Итак, в двадцать с небольшим я мог заявить, что знаю о жизни много такого, о чём средний советский юноша из благополучной семьи не может даже помыслить: я знал, к чему приводит неосторожность, легкомыслие вкупе с местом и временем твоего рождения, условиями жизни, средой – всем, что оказываясь игрой случая, складывает судьбу.
Мы пили чай, наслаждаясь теплом кем-то натопленной печи и светом закатного солнца, осыпающего с яблонь в заоконном саду снежную блестящую мишуру.
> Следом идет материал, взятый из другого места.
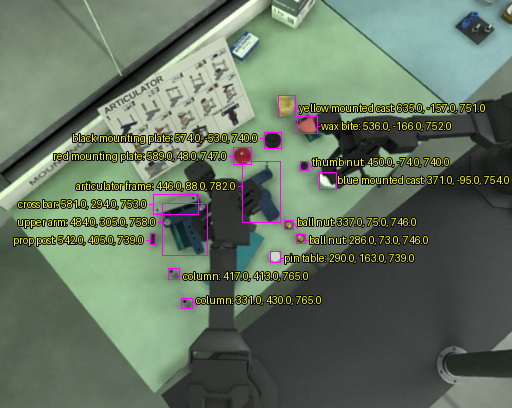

Мы не молчали. На следующий день нам предстояло разъехаться, я спросил часто ли она бывает в Москве, четыре часа поездом – немалый путь. Спрашивая, я, кажется, был уверен, что непременно захочу её увидеть, встретиться. Мы обменялись почтовыми адресами, она записала мой телефон. Внутренне обратившись в бегство у лесного костра, прямо-таки кожей ощутив надвинувшуюся опасность, я теперь возвращался, ступая на цыпочках, к источнику и причине своего страха, чтобы лучше рассмотреть и разобраться в нём, потому что порыв к бегству требовал объяснения. К тому же меня действительно влекло к девушке, и если бы я нашёл оправдание охватившему меня странному чувству, то наверно смог бы твёрдо сказать «да». Или – «нет». Теперь же я говорил «да», в то время как чёрненькое трусливое «нет» издевательски скалило зубки, устроившись между нами на краешке стола, у стены, под видом чернильницы-непроливайки. Я хотел стать писателем – советским писателем, чтобы отразить Великую Эпоху Строительства Коммунизма, борьбу нового со старым, великие свершения советского народа, его подвиг в Великой Отечественной войне, наконец, схватку двух миров – загнивающего капитализма и молодого стремительного социализма, уверенно шагнувшего по планете. Но самым заветным, своего рода ослепительным миражом, вставшим на горизонте моих литературных устремлений, была мечта написать романизированные биографии двух Великих Вождей – Ленина и Сталина, – что-либо подобное знаменитым биографическим романам Стефана Цвейга, которыми зачитывались мы все. Я не просто мечтал, я уже предпринял несколько попыток – я садился за письменный стол с мыслью «а хорошо бы что-нибудь написать», но других мыслей, кроме этой, принципиальной, родить не мог. Разумеется, я хотел стать членом союза советских писателей, стать знаменитым, не менее знаменитым, чем Константин Федин или Леонид Леонов. Мне не нравились их романы, но я относил это обстоятельство на счёт своей недостаточной ещё литературной образованности, отсутствия, возможно, вкуса, или некоего чутья, необходимого для понимания сложностей метода социалистического реализма. Я ещё не знал, что советский писатель – самый несчастный писатель в мире. Я не стал советским писателем – меня охранила судьба. Она положила мне стать учёным. Но и на этом поприще не смогла уберечь от горьких разочарований.